La salute mentale è un campo nel quale per forza l’uso delle verità deve essere fatto in modo pragmatico. Ci serve quindi un genere di scienza adatta alla sua complessità. Per questo abbiamo bisogno di una riforma e se davvero si vuole riformare per quel che mi riguarda sono disponibile a dare una mano

Premessa: un aneddoto e un manifesto
Nel 2017 fui invitato dalla Siep (società italiana di epidemiologia psichiatrica) ad un confronto informale per discutere dei problemi della salute mentale.
 
Dissi che il settore versava in una crisi profonda, parlai di regressività, di abbandono, di sottofinanziamento e spiegai quello che avevo scritto nella “quarta riforma” e cioè che:
• anche la legge 180 esattamente come altre leggi a partire dalla 833 e dalle successive controriforme non era immune dalle contraddizioni in cui versava l’intero sistema sanitario nazionale
• secondo me c’era bisogno di un lavoro di riforma perché le varie iniziative legislative intraprese fino ad allora erano alla fine poco coraggiose nel cambiamento che serviva.
 
Alla fine proposi di definire rispetto ad una “prospettiva” di crescente involuzione una “contro prospettiva” e di aprire a questo proposito una pubblica discussione.
 
Tutti si trovarono d’accordo con me per cui decidemmo che io avrei aperto le danze con degli articoli (pubblicati puntualmente su questo giornale) ai quali sarebbero dovuti seguire altri articoli del direttivo della Siep ma a parte qualche “ovvia” eccezione la discussione auspicata non ci fu.
 
Degli auto-divieti scattarono informalmente nel timore di pestare i calli a qualcuno. Appoggiare una proposta di riforma per tutti loro che stavano nel giro dei primari non era semplice e soprattutto rischioso. Restai deluso ma nello stesso tempo ebbi la conferma che anche nella salute mentale esistono i “mammasantissima” e toccai con mano quel fenomeno che di solito si definisce “subalternità culturale”. Tutti erano preoccupati per Trieste. Di riformare la salute mentale, cosa avrebbe detto Trieste?
 
La settimana scorsa, su questo giornale, leggo di un manifesto “La cura nella Salute Mentale come valorizzazione della persona e difesa della democrazia” (QS 15 settembre 2021) che praticamente parla di “promuovere un vasto movimento di riforma” e tra i promotori scopro il presidente Siep al tempo dell’incontro e che nonostante il flop di allora non ho mai smesso di stimare.
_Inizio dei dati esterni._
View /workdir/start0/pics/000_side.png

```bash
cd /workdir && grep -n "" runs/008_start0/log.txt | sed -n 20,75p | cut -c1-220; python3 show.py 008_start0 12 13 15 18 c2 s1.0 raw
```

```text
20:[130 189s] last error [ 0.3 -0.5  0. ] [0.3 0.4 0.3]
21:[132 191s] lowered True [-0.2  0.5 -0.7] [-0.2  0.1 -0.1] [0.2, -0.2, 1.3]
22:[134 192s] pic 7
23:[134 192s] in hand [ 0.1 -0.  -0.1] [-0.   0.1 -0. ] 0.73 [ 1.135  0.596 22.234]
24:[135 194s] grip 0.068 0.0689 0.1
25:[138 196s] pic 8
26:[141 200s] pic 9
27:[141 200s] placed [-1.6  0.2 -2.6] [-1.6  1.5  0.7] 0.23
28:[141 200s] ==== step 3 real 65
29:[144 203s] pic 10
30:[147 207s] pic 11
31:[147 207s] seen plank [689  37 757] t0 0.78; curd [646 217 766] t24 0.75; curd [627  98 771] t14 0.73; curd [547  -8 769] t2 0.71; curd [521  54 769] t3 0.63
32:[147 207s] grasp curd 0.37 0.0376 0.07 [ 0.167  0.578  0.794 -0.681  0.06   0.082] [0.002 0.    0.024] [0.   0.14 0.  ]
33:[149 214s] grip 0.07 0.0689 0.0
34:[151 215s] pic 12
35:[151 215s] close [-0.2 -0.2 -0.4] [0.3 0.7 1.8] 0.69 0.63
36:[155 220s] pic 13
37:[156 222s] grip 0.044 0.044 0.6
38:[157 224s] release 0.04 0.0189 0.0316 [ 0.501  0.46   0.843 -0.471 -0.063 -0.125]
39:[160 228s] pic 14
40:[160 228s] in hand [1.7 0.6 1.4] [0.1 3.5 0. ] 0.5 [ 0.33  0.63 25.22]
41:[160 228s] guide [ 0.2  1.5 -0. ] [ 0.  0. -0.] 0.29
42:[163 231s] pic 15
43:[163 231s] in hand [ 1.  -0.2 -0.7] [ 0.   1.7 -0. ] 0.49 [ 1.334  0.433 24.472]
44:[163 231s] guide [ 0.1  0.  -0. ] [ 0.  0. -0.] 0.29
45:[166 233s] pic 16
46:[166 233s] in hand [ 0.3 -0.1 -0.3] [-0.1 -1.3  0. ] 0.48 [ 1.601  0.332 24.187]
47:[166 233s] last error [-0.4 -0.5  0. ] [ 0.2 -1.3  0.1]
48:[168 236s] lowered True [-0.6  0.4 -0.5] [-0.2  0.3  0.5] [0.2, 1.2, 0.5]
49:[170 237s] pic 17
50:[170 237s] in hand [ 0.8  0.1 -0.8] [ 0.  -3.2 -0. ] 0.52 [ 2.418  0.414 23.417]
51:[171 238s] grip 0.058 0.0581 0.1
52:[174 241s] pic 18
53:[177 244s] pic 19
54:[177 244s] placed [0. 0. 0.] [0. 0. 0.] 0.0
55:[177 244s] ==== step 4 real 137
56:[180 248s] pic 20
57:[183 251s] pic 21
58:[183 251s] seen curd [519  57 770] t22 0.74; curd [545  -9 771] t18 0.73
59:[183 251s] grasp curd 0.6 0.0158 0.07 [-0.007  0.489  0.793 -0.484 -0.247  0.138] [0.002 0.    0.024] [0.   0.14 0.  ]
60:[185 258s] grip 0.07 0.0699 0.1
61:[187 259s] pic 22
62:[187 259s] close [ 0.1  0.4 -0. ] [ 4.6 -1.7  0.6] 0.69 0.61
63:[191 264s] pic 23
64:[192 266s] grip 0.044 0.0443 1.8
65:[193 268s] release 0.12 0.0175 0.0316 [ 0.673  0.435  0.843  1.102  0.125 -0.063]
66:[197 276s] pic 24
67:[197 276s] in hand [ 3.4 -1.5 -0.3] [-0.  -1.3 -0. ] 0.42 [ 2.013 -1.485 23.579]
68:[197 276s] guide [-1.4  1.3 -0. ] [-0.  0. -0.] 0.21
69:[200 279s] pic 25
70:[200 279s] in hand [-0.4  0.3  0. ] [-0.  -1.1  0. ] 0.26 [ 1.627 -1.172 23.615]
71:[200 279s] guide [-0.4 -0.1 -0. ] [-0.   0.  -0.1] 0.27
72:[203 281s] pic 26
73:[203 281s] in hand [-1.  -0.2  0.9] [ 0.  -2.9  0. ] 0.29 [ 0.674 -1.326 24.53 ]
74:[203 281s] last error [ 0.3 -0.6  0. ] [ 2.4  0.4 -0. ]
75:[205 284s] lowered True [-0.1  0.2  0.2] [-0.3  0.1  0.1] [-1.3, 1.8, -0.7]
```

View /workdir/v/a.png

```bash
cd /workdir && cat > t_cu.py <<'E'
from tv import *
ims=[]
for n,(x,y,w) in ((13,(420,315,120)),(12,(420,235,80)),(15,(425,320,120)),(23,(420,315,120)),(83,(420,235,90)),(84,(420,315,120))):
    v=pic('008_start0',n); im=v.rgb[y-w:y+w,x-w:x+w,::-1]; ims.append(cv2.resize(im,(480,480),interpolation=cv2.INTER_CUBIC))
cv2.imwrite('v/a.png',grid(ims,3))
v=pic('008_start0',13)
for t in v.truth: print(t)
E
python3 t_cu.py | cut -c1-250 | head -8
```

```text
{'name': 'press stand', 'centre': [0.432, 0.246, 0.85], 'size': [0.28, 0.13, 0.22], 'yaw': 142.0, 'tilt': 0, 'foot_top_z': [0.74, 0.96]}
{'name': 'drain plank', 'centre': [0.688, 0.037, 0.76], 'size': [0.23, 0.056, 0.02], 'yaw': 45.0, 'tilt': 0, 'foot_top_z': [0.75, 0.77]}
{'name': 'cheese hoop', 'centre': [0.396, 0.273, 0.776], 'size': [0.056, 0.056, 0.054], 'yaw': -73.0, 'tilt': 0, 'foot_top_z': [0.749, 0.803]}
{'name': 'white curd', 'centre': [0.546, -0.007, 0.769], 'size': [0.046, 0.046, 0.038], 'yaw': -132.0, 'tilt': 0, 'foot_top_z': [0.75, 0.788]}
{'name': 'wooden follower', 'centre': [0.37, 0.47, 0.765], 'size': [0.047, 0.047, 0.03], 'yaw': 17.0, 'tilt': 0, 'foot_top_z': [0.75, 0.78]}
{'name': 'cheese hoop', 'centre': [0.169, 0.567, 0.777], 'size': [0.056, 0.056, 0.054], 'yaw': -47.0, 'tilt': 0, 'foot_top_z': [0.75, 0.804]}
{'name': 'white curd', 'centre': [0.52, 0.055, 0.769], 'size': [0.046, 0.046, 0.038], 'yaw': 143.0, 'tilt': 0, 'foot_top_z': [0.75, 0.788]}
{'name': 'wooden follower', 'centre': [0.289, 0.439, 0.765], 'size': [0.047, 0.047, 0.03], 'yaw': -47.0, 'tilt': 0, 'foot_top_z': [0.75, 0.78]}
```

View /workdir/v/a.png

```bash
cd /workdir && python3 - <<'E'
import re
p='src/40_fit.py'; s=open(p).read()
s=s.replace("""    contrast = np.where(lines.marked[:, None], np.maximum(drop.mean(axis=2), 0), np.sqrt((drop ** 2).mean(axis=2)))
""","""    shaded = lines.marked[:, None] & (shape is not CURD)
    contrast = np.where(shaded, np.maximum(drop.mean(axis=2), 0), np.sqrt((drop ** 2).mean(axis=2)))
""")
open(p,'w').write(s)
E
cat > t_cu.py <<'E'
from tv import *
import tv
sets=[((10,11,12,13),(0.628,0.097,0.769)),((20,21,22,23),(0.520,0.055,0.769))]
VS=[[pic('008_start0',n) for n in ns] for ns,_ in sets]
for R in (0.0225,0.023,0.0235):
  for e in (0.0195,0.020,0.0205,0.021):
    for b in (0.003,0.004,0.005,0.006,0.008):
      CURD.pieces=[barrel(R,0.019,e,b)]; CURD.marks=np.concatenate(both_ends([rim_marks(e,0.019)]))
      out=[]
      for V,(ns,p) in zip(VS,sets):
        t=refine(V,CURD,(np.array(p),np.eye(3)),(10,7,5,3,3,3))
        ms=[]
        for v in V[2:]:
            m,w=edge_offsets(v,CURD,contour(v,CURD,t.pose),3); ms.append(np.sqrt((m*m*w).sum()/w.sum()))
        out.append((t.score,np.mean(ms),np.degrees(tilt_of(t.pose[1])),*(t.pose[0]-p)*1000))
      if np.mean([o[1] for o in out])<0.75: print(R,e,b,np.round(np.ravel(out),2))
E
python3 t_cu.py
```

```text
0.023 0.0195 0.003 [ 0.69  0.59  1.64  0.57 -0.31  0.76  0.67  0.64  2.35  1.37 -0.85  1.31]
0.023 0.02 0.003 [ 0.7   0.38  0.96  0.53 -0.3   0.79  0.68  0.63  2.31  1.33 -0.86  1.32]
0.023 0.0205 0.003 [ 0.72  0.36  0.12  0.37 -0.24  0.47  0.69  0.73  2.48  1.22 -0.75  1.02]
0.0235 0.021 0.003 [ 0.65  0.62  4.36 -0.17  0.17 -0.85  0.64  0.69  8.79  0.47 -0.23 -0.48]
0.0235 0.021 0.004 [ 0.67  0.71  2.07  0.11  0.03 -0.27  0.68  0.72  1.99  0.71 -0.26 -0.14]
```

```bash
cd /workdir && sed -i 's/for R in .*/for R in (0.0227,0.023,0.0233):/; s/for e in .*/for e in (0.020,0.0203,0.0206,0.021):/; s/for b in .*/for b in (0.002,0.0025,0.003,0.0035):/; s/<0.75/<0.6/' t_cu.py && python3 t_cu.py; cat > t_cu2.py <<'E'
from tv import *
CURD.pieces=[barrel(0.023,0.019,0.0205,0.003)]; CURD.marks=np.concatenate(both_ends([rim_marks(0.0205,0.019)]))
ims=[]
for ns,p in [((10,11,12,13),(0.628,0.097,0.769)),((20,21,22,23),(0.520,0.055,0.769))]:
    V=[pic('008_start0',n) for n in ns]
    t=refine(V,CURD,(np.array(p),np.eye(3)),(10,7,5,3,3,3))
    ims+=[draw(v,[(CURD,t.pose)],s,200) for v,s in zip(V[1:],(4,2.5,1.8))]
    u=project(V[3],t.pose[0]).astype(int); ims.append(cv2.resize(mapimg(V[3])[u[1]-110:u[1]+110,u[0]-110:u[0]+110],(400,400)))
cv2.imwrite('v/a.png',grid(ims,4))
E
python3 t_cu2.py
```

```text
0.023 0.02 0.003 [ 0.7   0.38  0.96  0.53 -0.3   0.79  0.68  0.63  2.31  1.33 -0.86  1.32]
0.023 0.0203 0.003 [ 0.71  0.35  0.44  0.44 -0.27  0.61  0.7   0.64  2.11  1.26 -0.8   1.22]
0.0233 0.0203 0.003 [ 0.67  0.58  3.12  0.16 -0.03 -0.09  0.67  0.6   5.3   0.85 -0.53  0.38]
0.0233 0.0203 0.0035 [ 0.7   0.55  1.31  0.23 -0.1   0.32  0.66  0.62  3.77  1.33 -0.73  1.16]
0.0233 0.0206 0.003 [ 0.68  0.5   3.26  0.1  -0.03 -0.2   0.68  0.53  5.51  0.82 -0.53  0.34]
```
Tra me e me dissi “meglio tardi che mai. Evidentemente questa volta Trieste non è un problema”.
 
Un quadro di riferimento
Non ho cambiato idea sulla necessità di una riforma anzi al contrario ne sono sempre più convinto per cui intendo accogliere l’invito del manifesto ma prima vorrei assicurare al mio contributo un “quadro di riferimento” senza il quale le mie osservazioni potrebbero risultare a loro volta eccentriche e scarsamente ricevibili.
 
Elencherò di seguito, usando un criterio cronologico, quelli che a mio parere sono da considerarsi i fatti salienti recenti riconducibili alla salute mentale e mettendo il manifesto alla fine dell’elenco considerandolo come l’ultima novità
1. Lettera appello della Siep (2016)
La Siep (società italiana di epidemiologia psichiatrica) pubblica una “lettera appello” nella quale si descrive dati alla mano lo stato grave di crisi in cui versano i servizi di salute mentale, le gravi diseguaglianze nel paese, i problemi legati ad una sempre più crescente privatizzazione quindi neo-manicomializzazione
 
2. Disegno di legge “Disposizioni in materia di tutela della salute mentale volte all'attuazione e allo sviluppo dei princìpi di cui alla legge 13 maggio 1978, n. 180” (2017)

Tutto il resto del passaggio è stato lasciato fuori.